Un successo testimoniato da numeri in continua crescita: 140 milioni sono gli utenti che utilizzano Spotify, 83 milioni quelli che sono abbonati al servizio premium. Numerosi i miliardi versati nelle casse di case discografiche e artisti, per un modello di business che ha fatto scuola e che, negli ultimi anni, è stato copiato da numerose altre realtà, rendendo lo streaming musicale legale l'ormai principale fonte di accesso alla musica per gli ascoltatori di tutto il mondo.

Dieci anni di successi

In dieci anni la creatura di Ek è riuscita a ritagliarsi un ruolo fondamentale nel mondo del web. Lo ha fatto grazie alla forza di volontà di un ragazzo talentuoso, bravo a sfruttare tutto ciò che di buono c'era nella pirateria musicale e digitale e a trasformarlo in un modello di business del tutto legale. Era l'idea che serviva per far rinascere la musica e portarla nel 21° secolo, facendola uscire dall'impasse nella quale si era rinchiusa negli ultimi tempi.

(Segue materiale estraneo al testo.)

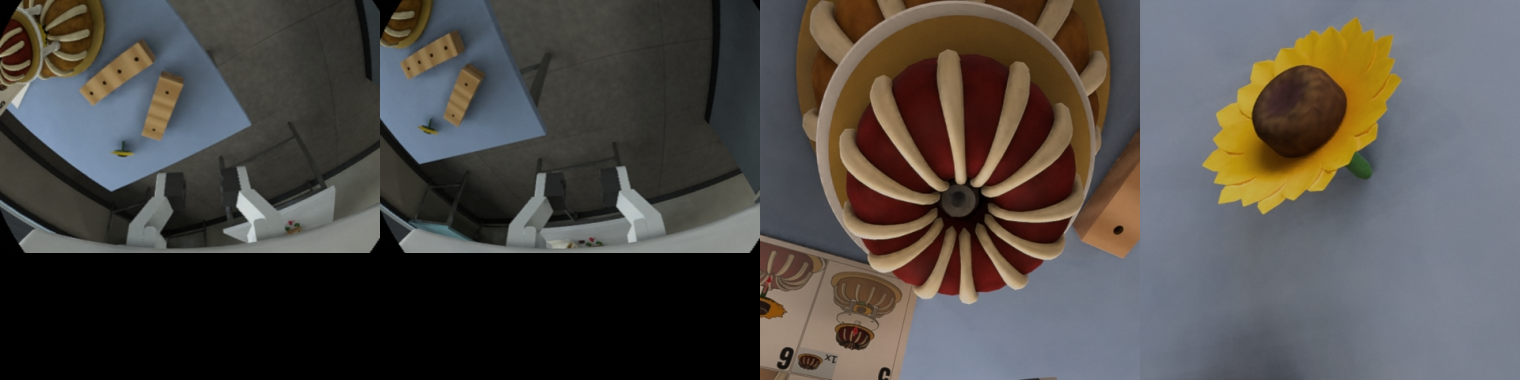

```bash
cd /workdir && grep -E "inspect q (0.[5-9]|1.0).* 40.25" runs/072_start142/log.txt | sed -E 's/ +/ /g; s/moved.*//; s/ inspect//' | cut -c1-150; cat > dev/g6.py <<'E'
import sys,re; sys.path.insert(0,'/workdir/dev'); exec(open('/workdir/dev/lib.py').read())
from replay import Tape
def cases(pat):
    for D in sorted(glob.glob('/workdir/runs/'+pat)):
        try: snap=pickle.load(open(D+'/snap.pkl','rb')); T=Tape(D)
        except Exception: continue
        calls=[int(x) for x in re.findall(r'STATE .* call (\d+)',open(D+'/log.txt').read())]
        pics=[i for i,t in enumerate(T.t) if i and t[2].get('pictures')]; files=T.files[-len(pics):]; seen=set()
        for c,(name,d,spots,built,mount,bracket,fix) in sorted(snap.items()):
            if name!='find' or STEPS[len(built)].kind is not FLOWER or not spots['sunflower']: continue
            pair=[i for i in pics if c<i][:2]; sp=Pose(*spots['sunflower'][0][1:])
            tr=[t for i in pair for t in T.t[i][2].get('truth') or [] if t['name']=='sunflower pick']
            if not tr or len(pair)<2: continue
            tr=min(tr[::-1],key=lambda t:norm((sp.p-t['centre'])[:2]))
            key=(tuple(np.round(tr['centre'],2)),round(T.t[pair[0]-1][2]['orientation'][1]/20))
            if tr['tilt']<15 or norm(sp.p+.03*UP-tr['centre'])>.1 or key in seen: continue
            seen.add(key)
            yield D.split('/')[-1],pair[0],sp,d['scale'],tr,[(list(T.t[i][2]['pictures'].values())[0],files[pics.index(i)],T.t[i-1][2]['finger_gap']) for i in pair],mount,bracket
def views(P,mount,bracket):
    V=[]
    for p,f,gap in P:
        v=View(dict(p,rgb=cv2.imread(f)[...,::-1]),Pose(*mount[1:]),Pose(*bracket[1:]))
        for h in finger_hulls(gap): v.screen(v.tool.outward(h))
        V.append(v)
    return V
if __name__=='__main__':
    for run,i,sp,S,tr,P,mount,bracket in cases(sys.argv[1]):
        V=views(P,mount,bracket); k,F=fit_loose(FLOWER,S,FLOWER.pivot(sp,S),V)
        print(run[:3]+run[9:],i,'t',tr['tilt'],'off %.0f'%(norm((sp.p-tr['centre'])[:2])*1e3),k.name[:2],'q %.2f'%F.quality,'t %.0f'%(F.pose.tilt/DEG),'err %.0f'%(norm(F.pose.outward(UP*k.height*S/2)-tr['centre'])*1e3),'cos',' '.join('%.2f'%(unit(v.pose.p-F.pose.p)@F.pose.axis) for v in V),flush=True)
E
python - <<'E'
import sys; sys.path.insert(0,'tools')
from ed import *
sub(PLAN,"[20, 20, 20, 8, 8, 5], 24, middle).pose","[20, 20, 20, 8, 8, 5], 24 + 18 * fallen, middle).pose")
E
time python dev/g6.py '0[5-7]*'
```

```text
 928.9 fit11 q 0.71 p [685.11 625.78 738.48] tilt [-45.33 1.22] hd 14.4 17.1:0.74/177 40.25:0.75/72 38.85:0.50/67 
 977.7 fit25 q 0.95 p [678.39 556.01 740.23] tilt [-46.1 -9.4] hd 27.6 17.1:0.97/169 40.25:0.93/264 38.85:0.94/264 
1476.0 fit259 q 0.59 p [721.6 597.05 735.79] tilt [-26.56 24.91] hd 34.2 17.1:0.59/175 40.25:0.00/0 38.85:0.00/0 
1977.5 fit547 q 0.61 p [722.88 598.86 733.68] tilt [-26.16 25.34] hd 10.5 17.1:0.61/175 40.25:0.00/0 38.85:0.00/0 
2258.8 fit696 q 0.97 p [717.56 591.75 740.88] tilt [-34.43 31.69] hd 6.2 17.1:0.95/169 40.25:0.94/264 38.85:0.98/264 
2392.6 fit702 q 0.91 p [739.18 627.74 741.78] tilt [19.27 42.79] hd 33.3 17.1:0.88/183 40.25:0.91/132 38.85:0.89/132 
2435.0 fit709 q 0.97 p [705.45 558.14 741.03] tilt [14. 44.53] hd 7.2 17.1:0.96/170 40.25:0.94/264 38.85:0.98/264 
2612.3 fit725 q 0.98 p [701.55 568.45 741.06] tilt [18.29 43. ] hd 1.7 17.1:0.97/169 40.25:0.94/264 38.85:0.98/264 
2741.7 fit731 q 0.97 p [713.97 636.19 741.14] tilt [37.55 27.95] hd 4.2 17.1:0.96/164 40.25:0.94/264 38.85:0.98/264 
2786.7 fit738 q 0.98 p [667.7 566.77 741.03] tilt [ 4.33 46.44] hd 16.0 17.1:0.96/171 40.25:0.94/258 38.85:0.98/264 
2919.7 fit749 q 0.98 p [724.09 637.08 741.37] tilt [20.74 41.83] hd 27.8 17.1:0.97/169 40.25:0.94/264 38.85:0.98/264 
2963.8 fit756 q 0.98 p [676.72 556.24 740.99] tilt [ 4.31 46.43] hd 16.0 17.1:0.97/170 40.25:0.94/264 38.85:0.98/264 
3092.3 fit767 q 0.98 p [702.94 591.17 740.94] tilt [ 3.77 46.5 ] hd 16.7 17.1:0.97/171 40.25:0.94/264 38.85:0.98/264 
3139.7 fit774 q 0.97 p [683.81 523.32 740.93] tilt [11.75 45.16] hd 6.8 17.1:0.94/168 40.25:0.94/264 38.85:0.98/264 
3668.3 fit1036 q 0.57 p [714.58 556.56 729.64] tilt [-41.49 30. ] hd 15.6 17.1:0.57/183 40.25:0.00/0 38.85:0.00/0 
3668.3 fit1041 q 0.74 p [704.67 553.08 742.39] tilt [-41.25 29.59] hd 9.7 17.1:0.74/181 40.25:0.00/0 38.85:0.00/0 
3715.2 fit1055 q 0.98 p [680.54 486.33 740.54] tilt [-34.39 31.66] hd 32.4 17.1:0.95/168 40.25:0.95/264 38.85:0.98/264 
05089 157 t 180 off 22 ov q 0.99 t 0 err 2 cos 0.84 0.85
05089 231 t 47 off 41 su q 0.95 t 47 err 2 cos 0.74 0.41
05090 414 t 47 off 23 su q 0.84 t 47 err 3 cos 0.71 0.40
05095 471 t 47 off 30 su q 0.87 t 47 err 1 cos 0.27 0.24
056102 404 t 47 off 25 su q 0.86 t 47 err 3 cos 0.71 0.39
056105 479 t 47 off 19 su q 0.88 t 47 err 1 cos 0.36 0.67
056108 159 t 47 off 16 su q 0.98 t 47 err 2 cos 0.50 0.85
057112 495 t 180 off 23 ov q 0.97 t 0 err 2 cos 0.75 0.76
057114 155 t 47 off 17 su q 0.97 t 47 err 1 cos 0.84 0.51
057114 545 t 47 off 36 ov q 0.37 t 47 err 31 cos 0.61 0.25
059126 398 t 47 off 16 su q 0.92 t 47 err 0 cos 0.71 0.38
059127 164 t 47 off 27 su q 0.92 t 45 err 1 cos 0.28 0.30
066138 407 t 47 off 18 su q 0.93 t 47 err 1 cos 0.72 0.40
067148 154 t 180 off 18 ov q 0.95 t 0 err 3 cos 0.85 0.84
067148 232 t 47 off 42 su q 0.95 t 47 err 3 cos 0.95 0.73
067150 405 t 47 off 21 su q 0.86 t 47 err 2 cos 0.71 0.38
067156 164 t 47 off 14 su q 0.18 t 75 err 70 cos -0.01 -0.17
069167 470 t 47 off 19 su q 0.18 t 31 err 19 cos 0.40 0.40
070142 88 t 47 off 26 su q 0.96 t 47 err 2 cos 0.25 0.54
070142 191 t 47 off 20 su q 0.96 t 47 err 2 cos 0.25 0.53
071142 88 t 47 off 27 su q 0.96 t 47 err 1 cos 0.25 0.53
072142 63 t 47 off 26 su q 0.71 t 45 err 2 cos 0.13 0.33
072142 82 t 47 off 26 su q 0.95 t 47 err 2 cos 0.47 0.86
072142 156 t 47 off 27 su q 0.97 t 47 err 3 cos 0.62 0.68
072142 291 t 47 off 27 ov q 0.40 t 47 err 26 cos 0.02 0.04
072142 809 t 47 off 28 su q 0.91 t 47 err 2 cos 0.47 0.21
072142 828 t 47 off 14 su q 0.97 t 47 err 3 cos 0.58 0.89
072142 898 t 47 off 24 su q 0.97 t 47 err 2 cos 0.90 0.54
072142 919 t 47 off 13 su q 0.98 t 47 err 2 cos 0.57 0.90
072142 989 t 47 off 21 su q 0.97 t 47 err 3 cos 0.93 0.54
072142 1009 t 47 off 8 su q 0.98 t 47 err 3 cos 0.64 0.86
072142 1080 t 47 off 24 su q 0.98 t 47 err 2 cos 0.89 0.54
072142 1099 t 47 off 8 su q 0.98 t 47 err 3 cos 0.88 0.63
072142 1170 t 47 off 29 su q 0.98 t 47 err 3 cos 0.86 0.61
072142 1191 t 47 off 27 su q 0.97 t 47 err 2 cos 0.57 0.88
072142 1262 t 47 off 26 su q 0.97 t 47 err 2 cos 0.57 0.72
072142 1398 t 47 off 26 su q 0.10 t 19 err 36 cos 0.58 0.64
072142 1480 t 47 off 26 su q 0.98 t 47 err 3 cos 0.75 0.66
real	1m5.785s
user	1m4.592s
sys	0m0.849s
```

Se oggi, ogni giorno e a ogni ora, abbiamo accesso più o meno libero a un catalogo sconfinato di canzoni e possiamo ascoltare tutto quello che vogliamo su ogni dispositivo, lo dobbiamo alle ambizioni di un ragazzo che ha imparato la lezione dei pionieri del web e l'ha saputa tradurre in un modello accettabile per tutti e che, nonostante le ritrosie di discografici e artisti, è riuscito a imporsi e a regalarci un web migliore e, finalmente, legale.
Pur con tutte le sue criticità, Spotify è ancora oggi una delle più sincere e pure incarnazioni di tutto il buono che c'è sul web e di tutto ciò che un servizio di internet dovrebbe essere: ampio, libero, economico, condiviso e legale. Scusateci se è poco.